Prefer to fax electronically: again this is easy w/ a networked fax machine or via Onebox.

Have forms and photo and card and ID etc etc stored electronically: use the scanner feature of an all in one fax/scanner or buy the tiny desktop credit card/ID scanners.

Dollar bills would be the only paper in my office: You can be as papered or paperless as you want to be. I am virtually paperless, so is Bert. We do use paper daily, but very little. It funny, I can never quickly grab a sticky pad from my staff when at the front phone because they never use them anymore. They take all messages directly into A.C.

To address some of Bert's comments:

On wireless: I agree, don't use it. It sucks. I've tried it and wired is the ONLY way to go. No matter what you do, wireless signal occasionally drops for a milisecond. That breaks the connection to the AC database, and reconnection is known to corrupt the database. That being said, I had at least 250 disconnection/reconnections in the 6 months I used wireless. I never had a database corruption issue. But don't chance it. Use wired (it's also more secure). Sure you can make wireless highly secure, but the more secure the encryption the longer the encryption/decryption process and thus slower network speeds.

On laptops: I have two, for my two main exam rooms. I can easily relocate a laptop to my pap room for the 6-10 paps I do per month. Much easier to move than a desktop. Why not just have 3? Cost. Another practical reason for laptop, is tax write off and home computer use. My home PC is one of my office laptops. I just take it home most nights/weekends. I use it from the comfort of bed or sofa. One other thing I like, personability (if that's actually a word). Laptops are small, compact right? Placed on a mobile kitchen butcher block that I bought at HomeDepot, I can face the patient and type at same time. No matter where they sit, I can move the computer so that I'm facing them and making eye contact. Not many here talk about this, but it's a HUGELY underappreciated concept. Patients don't mind you typing while they talk provided you look at them once in a while to let it known you are truly listening.

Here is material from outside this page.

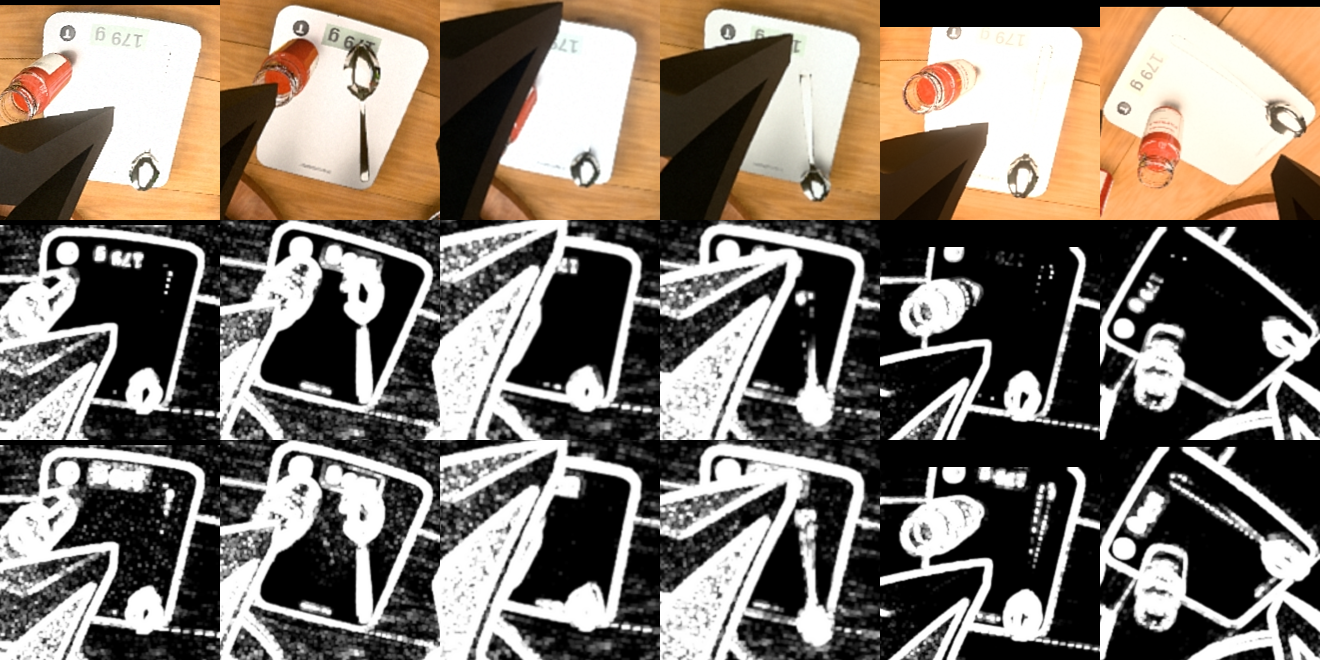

On hiring IT person: you can if you want, and I highly suggest you do so. It is worth the investment in your case. Mainly due to the 3 offices being interconnected. If you had just one office, you can figure this out on your own. (Networking for Dummies is truly helpful). If you have time to mess around with your setup before your office opens, play with it. Break it and fix it. Take it apart, put it back together. That's the best way to learn. Others here have hire IT people. I never did, just figured it out on my own (50%) and with tons of help from Bert (50%). However putting 3 offices together is not simple to throw together. Some here will make it sound like it is, but in order to make it work properly it's quite challenging and costly.

On Vista: many will tell you to use XP Pro. Sure its good but Microsoft won't support it forever, so join the crowd like I did and get Vista. Use either Vista Business or Vista Ultimate. DO NOT USE VISTA HOME. This is incompatible w/ a client/server domained network configuration. I've used Vista Business for 1.5 years, it works fine. I got over XP, eventually everyone here who loves XP Pro will have to get over it as well.

On where to put the database: I agree completely w/ Bert "Do NOT put the database on a computer you will be using. SEE THIS IS MY THING AND OTHERS WILL DISAGREE." No one should be using the computer upon which the database resides. You'll hear all sorts of examples why you can still use the computer upon which the database resides. However that doesn't make it a smart thing to do, that is just not right. This gets back to my first statement, use a dedicated SERVER.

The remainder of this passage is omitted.